Mann also smoothed things over by having author/Reservoir Dog Eddie Bunker as a guide, and by casting inmate turned playwright and poet Miguel Piñero as the leader of the Mexican gang. I’m not sure if they were as impressed by Brian Dennehy, who played Dr. D, the white kingpin. He actually plays him kinda like Jason Alexander would play him. He feels he can just sit there and be a wiseass because he has big muscle dudes with Nazi tattoos standing around him.

mp_jerichomileBut this is also a sports movie. It’s like Mann’s version of THE LONGEST YARD. It’s not as broadly comic (or comic at all, really), but it has the same siding-with-a-convict and underdog sports movie appeal. And it just reminds me more of that one than of UNDISPUTED or DEATH RACE. Peter Strauss (Rich Man, Poor Man) stars as Detective Miles Jericho… or, my mistake, as Larry Murphy, nick-named Lickety Split by the black guys because he spends all his time in the yard running in circles. Fast. Not fast enough that he didn’t get caught, I guess, but I’m telling you, he’s fast. Other guys lift weights, dance around with a boombox, cheer on The Price Is Right, but he hauls ass. That’s pretty much all he does.
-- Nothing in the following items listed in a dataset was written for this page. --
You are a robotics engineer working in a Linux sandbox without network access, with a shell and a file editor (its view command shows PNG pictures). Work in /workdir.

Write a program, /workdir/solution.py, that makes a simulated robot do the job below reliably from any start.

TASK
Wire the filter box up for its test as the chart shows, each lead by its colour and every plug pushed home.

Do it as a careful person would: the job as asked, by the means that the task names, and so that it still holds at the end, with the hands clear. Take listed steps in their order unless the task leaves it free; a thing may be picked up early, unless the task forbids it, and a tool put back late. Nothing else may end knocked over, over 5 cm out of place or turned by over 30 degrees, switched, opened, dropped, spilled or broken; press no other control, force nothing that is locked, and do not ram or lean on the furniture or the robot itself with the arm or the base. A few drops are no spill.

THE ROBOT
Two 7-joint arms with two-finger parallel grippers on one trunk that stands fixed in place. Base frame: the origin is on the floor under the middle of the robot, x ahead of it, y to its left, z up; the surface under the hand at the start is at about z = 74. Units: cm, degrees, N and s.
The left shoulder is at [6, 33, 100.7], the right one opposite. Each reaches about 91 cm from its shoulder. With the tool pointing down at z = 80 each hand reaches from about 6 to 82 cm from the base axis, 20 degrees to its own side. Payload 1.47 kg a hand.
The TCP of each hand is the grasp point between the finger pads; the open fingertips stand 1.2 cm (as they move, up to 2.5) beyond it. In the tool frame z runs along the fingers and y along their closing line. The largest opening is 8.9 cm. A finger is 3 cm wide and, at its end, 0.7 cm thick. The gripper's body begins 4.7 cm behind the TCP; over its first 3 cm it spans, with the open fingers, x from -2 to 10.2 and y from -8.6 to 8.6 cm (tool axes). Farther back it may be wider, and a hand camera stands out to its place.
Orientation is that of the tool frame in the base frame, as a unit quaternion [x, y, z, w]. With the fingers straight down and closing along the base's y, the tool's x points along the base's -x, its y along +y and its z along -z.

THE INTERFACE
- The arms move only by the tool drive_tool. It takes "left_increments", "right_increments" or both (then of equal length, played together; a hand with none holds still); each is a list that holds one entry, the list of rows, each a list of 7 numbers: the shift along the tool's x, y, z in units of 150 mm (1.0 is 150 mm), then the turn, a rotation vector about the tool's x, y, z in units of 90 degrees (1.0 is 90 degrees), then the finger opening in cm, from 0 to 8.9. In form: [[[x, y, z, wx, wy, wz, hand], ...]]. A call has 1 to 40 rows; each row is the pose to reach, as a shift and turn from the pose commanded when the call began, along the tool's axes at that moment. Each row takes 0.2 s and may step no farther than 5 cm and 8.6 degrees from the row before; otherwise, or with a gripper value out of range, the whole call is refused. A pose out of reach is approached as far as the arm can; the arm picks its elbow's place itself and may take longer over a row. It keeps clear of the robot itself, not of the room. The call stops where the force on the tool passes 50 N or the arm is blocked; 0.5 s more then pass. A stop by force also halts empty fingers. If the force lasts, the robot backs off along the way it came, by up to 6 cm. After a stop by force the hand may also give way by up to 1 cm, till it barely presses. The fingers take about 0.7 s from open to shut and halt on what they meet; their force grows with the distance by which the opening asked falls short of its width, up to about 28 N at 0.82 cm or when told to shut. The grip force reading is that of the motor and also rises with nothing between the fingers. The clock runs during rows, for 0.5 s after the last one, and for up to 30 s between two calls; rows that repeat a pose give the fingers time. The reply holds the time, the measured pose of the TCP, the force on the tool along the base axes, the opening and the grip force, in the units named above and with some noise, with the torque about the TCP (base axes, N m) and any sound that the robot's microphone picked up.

He’s mostly a loner, doesn’t talk much, but he does have one close friend, Stiles (Richard Lawson, SCREAM BLACULA SCREAM), who has the cell next to his and runs with him (but can’t keep up). Murphy is a lifer who chooses not to ever think about the outside world, since he’ll never see it again. He worries about Stiles, who pines for his hot wife and new baby back home, keeps showing their pictures to him, won’t stop talking about them. This makes him vulnerable to Dr. D, who tries to use his yearning for an early conjugal to get him involved in drug muling. Stiles (who is black, by the way) doesn’t want any part of it, which gets him into trouble with Dr. D and the white supremacists, which gets Murphy into trouble too. The gang comes down hard on him and the other gangs aren’t jumping to get some white guy’s back.

Meanwhile there’s this sports writer interviewing inmates for a piece he’s doing (probly a little bit of Mann semi-autobiographicalness going on there) and he notices how fast Murphy is. Word starts to spread. Some of the prison staff (who are never portrayed as assholes, which is unusual) start to think they should do something with his talents. Geoffrey Lewis (in nice guy mode) is the prison psychiatrist I think, and he calls in coach Ed Lauter to check out Murphy and talk to him and stuff. He determines that he’s getting up there with the fastest runners of the world, and he can teach him some pro tricks to be even faster.

After some initial reluctance on Murphy’s part they come up with a scheme to get him a qualifying race for the Olympic trials. But they gotta build a certified track inside the yard and that will require the help and cooperation of the prison population. So there’s your prison politics. They gotta figure out how to get Dr. D out of the way.

Murphy is a really appealing badass because he’s quiet but unwavering. He has accepted that he’s a lifer and doesn’t complain about it. He admits he did the crime and doesn’t even usually get into why he still feels he was justified, because it’s irrelevant to the rest of his life. But he doesn’t trust anybody. More than once he reacts defensively to these guys but when he realizes they sincerely share his love of running he lets his guard down. You can tell it means alot to him to have someone to talk about the feeling of “gliding on air” he has when he runs.

That’s another reason this appeals to me, it’s a love letter to running. It makes so much sense as his method of mental escape. It’s a form of meditation. It’s a way to be completely alone. He didn’t know it was gonna turn into this big thing, and ultimately he has to get his solitude back.

Anyway Murphy’s got a code, he’s stubborn, he does what he feels is honorable, almost always at his own expense. On two occasions he picks a fight he can’t win just to defend the name of the late Stiles.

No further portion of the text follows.